Se ti è piaciuto guarda anche... – La dolce vita (1960) di
Federico Fellini, ovviamente. Ma i film che ci parlano della nostra Italia,
tutti singolarmente disperati, abbondano: dal predetto, sinistro Tutta la vita
davanti (2008) di Paolo Virzì al fuoriclasse Ladri di Biciclette (1948) di
Vittorio de Sica. C’è poi il colosso Roma, città aperta (1945) di Roberto
Rossellini e, per finire, il Mamma Roma (1962) e l’infernale Salò, o le 120 giornate
di Sodoma (1975) di Pier Paolo Pasolini. Ma non facciamoci mancare lo spettacolare Il Gattopardo
(1963) di Luchino Visconti.
Scena cult – La performance artistica della bambina, la cui
rabbia contro il mondo viene sfruttata dai suoi genitori per denaro. Una
pugnalata la cuore che si conclude con la stupenda bellezza del colore e della
quiete.
Canzone cult – Bellissima e variegata la colonna sonora. Il
pezzo che, personalmente, m’ha commosso di più è stato il The Beatitudes del
Kronos Quartet.
Bella recensione, vieni a leggere la nostra. Ti avverto: siamo un tantino in disaccordo...;!

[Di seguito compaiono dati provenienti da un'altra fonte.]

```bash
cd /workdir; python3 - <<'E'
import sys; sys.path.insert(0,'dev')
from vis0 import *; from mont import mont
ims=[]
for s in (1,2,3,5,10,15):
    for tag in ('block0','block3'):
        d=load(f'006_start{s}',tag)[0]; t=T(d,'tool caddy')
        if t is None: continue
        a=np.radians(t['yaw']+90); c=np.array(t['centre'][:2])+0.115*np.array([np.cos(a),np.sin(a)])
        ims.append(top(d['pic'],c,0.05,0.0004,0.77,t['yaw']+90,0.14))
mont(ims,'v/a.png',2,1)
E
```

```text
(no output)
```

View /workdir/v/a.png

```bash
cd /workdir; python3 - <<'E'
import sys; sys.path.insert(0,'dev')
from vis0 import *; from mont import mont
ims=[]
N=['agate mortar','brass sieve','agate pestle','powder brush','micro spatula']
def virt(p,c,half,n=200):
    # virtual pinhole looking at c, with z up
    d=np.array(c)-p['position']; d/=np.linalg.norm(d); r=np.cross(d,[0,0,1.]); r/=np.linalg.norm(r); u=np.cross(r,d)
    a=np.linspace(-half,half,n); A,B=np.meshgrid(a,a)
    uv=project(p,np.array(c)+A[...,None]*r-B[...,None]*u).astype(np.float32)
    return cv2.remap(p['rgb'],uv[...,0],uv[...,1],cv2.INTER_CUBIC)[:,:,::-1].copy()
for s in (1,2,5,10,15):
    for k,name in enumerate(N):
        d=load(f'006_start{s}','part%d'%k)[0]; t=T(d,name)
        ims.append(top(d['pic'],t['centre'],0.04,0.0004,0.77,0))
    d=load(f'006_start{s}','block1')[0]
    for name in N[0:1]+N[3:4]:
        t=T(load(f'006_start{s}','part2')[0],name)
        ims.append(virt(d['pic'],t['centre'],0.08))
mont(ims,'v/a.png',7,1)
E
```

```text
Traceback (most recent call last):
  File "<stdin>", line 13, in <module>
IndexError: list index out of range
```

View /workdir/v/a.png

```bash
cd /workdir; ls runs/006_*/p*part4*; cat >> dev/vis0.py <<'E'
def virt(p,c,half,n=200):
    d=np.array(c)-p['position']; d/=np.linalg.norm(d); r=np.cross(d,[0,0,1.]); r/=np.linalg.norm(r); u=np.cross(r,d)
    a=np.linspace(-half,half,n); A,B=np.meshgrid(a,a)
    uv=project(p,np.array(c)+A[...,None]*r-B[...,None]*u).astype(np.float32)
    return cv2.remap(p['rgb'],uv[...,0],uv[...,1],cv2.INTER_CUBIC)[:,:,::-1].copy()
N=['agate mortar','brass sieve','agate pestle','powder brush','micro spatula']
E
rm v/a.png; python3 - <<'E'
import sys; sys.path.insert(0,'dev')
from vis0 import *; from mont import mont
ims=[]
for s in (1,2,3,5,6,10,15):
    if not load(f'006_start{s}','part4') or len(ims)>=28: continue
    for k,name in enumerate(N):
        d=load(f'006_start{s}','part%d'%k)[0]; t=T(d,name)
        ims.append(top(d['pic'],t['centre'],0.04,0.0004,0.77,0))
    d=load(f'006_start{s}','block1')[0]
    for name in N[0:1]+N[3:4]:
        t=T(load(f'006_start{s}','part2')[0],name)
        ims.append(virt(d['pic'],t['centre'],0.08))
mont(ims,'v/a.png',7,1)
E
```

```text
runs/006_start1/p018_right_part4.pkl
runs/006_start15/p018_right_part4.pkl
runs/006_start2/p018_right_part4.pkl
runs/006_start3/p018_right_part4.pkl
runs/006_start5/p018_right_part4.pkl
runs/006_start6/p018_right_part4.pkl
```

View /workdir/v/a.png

RispondiEliminaQuando i critici sono in disaccordo fra loro, l'artista è d'accordo con se stesso.
EliminaIn totale disaccordo.
RispondiEliminaSorrentino è uno dei migliori registi italiani in fatto di capacità tecniche. Per quel che riguarda l'aspetto narrativo (mi riferisco alla sceneggiatura) ha dimostrato, prima con This Must Be The Place poi con questo film, di non essere al livello delle grandi narrazioni del passato che hai citato anche tu (ricordiamoci che La dolce vita ha un impianto riconducibile alla Divina Commedia). Urge il ricorso ad un buono sceneggiatore ma, purtroppo, di talenti come quelli di Flaiano sembra non essercene più.
Non entro nel merito delle pecche del film perchè le ho enumerate nella mia recensione, ma ricordo che Tarkovskij asseriva che un ottimo film è una scultura del tempo. Qui di tempo, a parte la durata dello stillicidio (subìto non solo dello spettatore ma anche dal "talento" del regista), non ce n'è proprio traccia.
P.s. Invece, in questo caso, i critici sono stati più o meno concordi nel rilevare i molti punti deboli di questo film. E' il popolo dei blogger ad essere in disaccordo.
Per fortuna mi considero un dilettante: mi permette d'essere grossolano nei giudizi.